Analysis of heat transfer based on complex Embedded Discrete Fracture Network (EDFN) for field-scale EGS

Abstract

This study proposed a doublet horizontal well injection enhanced geothermal systems(EGS) model for heat extraction via the embedded discrete fracture network. Thermal-hydraulic(TH) coupling was established and applied in this model. The performance of thermal exploitation by the comparison of four specific models (reservoir without fractures, reservoir with hydraulic fractures, reservoir with discrete fractures, and reservoir with hydraulic and discrete fractures) to optimize the base model were investigated. Meanwhile, the sensitivity analysis of reservoir parameters and injection parameters were conducted. Four specific indexes including fractures permeability, injection temperature, injection mass flow rate and well layout schemes were selected for evaluating the performance of heat extraction.
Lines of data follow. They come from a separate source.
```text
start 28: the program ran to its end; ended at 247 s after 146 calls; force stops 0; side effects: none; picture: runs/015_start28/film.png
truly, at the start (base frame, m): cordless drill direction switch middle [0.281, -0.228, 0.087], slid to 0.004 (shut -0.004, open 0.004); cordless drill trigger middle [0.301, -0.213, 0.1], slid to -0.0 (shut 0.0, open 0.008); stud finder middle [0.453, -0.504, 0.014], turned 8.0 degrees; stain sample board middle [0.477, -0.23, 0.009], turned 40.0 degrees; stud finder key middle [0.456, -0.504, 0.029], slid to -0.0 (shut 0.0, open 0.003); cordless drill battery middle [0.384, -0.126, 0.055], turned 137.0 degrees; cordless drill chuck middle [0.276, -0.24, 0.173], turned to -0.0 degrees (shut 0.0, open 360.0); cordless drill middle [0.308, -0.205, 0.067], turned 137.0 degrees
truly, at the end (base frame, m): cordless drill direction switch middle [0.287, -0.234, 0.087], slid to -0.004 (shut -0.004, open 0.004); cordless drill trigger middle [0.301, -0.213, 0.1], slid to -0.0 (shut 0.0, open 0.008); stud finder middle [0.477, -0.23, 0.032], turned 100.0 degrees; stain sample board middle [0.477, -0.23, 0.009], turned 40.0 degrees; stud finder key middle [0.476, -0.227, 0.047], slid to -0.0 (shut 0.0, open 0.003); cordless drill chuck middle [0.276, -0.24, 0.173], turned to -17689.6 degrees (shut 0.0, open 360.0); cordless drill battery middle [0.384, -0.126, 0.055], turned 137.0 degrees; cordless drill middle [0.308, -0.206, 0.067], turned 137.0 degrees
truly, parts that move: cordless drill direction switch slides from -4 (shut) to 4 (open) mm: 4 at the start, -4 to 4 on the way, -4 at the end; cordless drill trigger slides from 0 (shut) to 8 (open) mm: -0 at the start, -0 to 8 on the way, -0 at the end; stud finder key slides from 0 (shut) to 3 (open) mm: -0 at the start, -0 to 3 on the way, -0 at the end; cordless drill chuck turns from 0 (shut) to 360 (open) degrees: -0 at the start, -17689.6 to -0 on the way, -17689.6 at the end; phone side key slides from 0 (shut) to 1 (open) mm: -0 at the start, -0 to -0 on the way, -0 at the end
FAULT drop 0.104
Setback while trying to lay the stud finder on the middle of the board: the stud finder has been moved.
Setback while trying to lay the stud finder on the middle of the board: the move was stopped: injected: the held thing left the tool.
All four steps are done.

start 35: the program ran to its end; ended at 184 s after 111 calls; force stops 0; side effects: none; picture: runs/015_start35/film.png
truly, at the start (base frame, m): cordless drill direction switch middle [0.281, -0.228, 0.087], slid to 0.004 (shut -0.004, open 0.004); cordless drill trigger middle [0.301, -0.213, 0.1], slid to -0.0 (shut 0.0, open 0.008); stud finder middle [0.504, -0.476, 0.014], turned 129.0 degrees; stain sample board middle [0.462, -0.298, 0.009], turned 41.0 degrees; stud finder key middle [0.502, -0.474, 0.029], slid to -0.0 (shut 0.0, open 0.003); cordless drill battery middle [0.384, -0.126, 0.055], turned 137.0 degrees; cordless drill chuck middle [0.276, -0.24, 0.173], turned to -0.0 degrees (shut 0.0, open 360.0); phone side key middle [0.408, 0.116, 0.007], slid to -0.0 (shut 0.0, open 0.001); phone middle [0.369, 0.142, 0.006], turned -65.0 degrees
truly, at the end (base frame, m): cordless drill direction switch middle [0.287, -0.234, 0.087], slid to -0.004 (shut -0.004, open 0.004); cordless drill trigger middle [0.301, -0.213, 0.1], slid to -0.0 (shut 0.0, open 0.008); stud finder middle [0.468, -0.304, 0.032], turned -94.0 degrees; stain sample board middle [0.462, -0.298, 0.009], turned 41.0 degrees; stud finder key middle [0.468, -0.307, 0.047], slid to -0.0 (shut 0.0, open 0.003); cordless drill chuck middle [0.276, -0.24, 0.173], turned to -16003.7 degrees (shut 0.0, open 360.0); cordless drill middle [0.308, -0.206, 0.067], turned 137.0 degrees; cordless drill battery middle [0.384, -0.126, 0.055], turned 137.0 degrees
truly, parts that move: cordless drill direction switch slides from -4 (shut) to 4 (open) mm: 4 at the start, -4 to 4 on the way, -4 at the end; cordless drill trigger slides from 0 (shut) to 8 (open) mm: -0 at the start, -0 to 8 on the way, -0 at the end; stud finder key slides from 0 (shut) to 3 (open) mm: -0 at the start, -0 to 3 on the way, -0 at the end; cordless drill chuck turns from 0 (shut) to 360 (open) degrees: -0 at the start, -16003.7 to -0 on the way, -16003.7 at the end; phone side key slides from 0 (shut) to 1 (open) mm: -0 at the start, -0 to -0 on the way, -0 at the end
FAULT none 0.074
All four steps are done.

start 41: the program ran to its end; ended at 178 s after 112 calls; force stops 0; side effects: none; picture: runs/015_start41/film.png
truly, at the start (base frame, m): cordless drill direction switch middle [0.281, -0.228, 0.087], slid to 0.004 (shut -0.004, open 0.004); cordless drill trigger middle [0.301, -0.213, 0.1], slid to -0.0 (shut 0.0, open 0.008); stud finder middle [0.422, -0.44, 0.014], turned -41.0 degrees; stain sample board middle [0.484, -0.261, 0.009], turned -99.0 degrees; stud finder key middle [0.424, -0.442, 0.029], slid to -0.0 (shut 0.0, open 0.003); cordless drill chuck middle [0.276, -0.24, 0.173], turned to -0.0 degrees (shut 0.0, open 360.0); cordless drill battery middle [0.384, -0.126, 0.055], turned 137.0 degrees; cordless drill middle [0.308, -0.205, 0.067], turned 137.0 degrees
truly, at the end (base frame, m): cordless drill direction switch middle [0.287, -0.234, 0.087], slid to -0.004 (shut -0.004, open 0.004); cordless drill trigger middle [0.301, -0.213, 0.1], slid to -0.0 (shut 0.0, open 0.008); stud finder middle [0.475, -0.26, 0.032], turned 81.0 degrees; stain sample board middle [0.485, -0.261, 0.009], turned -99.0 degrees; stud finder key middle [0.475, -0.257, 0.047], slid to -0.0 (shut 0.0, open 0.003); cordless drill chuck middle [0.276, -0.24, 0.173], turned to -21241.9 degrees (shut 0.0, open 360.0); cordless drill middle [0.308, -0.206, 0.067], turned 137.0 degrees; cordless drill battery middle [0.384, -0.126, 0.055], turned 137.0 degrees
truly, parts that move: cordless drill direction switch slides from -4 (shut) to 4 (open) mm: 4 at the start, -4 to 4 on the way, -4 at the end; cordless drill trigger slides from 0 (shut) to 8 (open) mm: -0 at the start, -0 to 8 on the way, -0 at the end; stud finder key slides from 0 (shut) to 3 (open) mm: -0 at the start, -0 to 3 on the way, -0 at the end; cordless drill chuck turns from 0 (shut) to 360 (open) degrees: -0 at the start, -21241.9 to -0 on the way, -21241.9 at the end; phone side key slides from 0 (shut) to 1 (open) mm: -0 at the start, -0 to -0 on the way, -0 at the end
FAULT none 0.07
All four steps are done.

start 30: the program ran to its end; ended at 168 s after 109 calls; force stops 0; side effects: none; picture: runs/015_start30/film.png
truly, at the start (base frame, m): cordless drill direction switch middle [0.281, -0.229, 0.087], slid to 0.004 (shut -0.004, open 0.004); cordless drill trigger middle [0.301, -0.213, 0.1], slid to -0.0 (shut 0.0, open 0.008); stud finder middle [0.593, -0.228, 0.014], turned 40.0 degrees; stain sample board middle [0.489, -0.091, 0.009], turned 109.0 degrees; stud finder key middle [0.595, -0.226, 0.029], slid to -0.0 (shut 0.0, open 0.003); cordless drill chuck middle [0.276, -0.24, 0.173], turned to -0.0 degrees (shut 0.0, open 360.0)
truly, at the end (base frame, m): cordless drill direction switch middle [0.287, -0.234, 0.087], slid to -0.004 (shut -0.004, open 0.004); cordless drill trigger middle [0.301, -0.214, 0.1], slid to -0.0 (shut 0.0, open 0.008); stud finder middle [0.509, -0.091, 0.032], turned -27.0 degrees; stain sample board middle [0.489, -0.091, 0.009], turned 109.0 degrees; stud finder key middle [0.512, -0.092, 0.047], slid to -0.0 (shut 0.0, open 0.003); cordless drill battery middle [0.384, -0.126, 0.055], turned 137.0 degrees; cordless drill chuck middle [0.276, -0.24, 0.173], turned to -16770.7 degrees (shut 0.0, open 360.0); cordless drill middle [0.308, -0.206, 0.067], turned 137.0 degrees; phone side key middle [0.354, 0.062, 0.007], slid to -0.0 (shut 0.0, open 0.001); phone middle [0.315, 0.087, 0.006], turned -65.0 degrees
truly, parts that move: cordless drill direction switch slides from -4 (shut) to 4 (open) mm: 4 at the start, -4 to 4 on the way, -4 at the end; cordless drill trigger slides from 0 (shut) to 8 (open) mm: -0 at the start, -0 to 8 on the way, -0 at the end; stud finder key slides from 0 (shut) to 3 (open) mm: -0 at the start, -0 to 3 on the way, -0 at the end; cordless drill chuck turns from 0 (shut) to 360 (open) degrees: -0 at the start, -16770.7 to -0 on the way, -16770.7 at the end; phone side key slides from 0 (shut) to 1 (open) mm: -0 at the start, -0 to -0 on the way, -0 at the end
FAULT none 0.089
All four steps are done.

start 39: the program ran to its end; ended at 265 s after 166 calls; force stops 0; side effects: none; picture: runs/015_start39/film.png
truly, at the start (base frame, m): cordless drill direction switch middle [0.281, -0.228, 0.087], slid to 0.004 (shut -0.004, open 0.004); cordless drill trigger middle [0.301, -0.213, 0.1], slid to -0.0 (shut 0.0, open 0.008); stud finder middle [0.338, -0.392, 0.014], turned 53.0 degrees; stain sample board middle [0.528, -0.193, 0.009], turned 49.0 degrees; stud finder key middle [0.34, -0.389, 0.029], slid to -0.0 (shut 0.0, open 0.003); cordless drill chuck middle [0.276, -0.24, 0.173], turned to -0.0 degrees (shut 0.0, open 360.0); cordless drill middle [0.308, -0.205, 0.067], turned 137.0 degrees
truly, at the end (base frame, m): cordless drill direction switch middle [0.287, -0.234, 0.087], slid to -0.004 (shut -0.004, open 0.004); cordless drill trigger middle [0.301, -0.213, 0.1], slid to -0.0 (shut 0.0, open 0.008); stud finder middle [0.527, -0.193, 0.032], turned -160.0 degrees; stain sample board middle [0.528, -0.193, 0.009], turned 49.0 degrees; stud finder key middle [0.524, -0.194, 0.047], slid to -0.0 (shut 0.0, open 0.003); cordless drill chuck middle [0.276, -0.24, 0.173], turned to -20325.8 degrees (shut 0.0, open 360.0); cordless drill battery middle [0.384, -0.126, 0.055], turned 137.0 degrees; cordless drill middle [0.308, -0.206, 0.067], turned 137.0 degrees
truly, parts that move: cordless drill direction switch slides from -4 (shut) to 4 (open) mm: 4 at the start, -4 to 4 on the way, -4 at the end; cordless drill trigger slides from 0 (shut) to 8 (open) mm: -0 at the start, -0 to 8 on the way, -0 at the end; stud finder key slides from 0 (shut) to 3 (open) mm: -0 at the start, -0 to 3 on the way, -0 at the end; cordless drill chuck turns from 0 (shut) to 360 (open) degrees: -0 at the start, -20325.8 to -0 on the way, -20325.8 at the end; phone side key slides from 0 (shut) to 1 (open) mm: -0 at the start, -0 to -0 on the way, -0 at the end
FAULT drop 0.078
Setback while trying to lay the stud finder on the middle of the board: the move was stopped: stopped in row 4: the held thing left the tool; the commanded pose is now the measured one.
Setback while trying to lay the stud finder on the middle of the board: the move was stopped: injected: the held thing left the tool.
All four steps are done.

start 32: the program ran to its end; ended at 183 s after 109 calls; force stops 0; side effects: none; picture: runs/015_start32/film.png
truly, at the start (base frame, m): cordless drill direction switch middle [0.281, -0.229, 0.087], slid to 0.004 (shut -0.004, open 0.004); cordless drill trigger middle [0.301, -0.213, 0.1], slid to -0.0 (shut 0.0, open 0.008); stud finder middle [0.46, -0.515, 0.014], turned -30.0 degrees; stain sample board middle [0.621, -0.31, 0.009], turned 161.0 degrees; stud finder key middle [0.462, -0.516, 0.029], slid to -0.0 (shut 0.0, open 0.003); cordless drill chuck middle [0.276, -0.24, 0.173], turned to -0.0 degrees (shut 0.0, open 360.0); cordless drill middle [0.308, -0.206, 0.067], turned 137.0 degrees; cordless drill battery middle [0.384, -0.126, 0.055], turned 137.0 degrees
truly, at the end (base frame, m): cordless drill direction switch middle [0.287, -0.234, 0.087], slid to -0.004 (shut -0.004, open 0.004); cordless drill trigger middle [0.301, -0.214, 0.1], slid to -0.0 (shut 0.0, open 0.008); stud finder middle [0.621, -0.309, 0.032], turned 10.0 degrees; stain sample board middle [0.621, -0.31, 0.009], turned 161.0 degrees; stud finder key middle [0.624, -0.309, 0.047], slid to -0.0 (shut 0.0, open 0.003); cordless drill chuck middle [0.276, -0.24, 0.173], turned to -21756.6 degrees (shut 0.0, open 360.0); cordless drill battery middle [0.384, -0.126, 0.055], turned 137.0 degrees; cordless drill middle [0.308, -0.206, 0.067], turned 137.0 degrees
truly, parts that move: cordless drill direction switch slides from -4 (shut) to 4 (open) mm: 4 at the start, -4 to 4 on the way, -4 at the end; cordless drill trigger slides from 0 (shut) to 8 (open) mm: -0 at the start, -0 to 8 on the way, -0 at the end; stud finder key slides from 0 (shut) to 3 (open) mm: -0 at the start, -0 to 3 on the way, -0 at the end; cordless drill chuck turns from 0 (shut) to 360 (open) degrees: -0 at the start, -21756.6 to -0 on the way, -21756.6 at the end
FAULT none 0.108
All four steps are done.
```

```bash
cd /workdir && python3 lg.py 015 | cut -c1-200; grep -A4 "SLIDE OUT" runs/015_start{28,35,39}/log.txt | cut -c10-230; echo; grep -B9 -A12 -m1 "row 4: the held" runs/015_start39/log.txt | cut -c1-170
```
The results shown that increasing the fracture number and improving the connectivity can obtain an excellent heat extraction effect. Firstly, there is a threshold for fracture permeability. Only the adequate stimulation measures were applied to increase the fracture permeability, did the stimulation of thermal power output can be reached. Secondly, increasing injection temperature will induce the enhancement of viscosity and pressure loss, and thus decrease the velocity of fluid and the temperature difference. Which is reflected in the descending of thermal power output finally. Furthermore, increasing the injection mass flow rate will give rise to the thermal power output greatly. However, it will also require greater injection pressure and energy input. Therefore, it is necessary to strike a balance between the injected mass flow and the thermal output power. Finally, the results of simulation in various well layouts illuminate that the area of the fluid flowing through the reservoir determines the temperature of the production fluid. Overall, this study provides reasonable suggestions and guidance for field-well layouts design and analysis, and heat extraction sensitivity parameters optimization under the condition of complex embedded discrete fracture networks.